Wednesday 30 May 2012

Inclusive Education for All Special Needs Singaporeans


Inclusive Education for All Special Needs Singaporeans

There is a need for all Singaporeans to be educated, under a common core education to prepare for a knowledge-based economy, as well as having a common educational experience to build forging national identity and cohesion. (Ministry of Education website)

Some Singaporeans are not covered under the Compulsory Education Act. He (or she) could have been exempted from compulsory education, especially for children studying in some private primary schools (designated schools in MOE terms, such as San Yu Adventist School) and homeschools. Granted, these students also study for the Primary School Leaving Examination and go through the National Education test. They also fit into the aims and objectives of ‘a common education experience for national cohesion’ in their unique manner, and receive a ‘common core education’. So they also receive a uniquely Singaporean education.

Some Singaporeans, though, do not have the chance to get to national schools or even the designated schools. They are deemed to have physical and intellectual disabilities. Few national schools can cater for them, due to a lack of facilities. Perhaps most importantly, though, most Singaporeans with physical and intellectual disabilities could only receive an education in special schools that are not funded by the Ministry of Education. In other words, special education in Singapore is not under the purview of the Ministry of Education, the provider of education to 99% of all Singaporeans, from a parliamentary reply by the current Minister of Education Heng Swee Keat on March 8 2012.

Are we going to forge national identity together without the people with disabilities and special needs (PDSNs)?

Granted, they have a different core education to receive from the rest. This is why they are in their special schools in the first place. However, note at why these special schools are not under the compulsory education structure – because they do not fit under the government’s stated policies of a common core education for the knowledge-based economy.

I just want to know whether this affects society’s reactions towards them, as part of our society.

These special needs people are presumably native-born or born to native-born Singaporeans. Every year, perhaps about two, or three hundred of them, who are males, will receive the notification that they will be exempted from National Service (NS). Given the pro-NS culture and the lack of common educational experience with the mainstream society, is it really possible that these special needs Singaporeans are part of our society? Will they be seen as a group of people who have Singaporean citizenship, but are regarded as people whom we try our best to forget and be abandoned in a corner? Don’t they have their pink Identification Cards when they are older?

We need to send a strong message to all Singaporeans. We need to tell all of our people, all Singaporeans are uniquely Singaporean, with our common Singaporean experience. We are one whole nation united by our common destiny, for our land.

To bring the common experience, we do our best to make sure all Singaporeans are in the same governmental supervision for all students. The agency responsible for 99% of Singaporeans’ education is supervised by the Ministry of Education (MOE). It is only natural for the special needs community to ask the MOE to include the 1% of the students, current not under its purview due to them enrolling in special needs schools, to be under their purview. This can be done with input from the Ministry of Community, Youth and Sports, with their Community Chest funding.

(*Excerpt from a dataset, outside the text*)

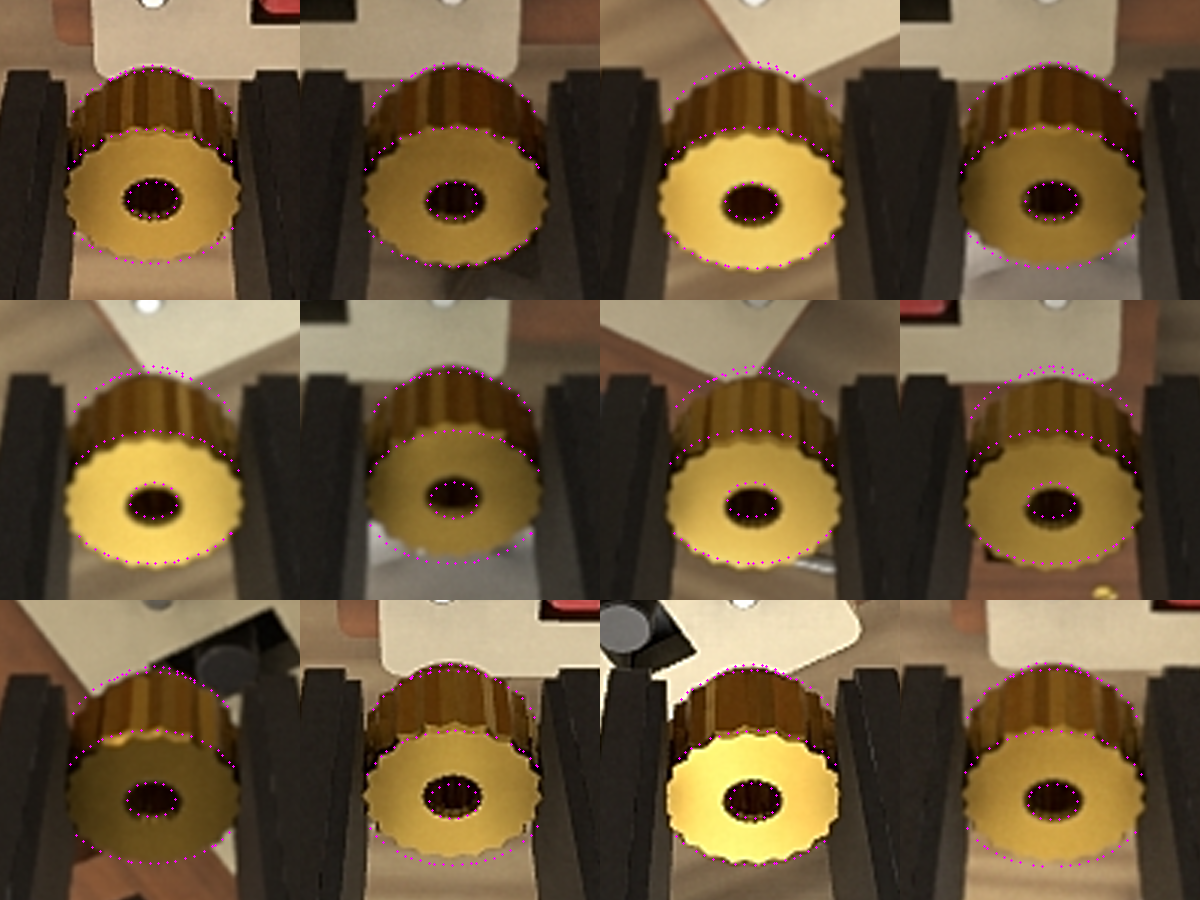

The integration of special needs schools with MOE may not be smooth. Special needs students do not seem to have a common core with the rest of the students in mainstream settings, as they do not need to take the Primary School Leaving Examination. They do not seem to go to National Education trips. They also do not have the capacity to, intrinsically from their behaviors, to feel themselves being part of Singapore. This had been the reason why MOE had been reluctant to bring these people of uniquely different needs separate from the rest of the student population.

However, MOE should signal its students that some things are more important than just reading, writing and other skills for the economy. The perception of cohesion for all Singaporeans is one. Although the special needs students are not part of the mainstream society, they are, after all, part of our society. Under common management of all special needs education in Singapore, including the management of special schools, inclusive education, integrating special needs resources for students with special needs in a mainstream setting, could be more likely achieved for the Singapore education system.

This would bring success for students with special needs as a whole. From an UNICEF report on special education, inclusive education group was found to have “achieved significantly higher levels on a number of academic measures and equivalent scores on others without special needs.”  The children included in the mainstream classroom also had better attendance records than those who are not included in mainstream classrooms, from a study by Geoff Lindsay, done in 1997. This shows that inclusion is not only beneficial in terms of achieving higher academic results for all students in general, but also better for the societal outcomes, which is deemed to be more fair, and have more altruism throughout society.

In my opinion, Singapore is better off having a centralized management of education. I think the Government should extend provision of compulsory education to special needs students, as well as central management of all educational services, will bring benefits to Singapore in the long run. Compulsory education for all Singaporeans is the way forward for Singapore.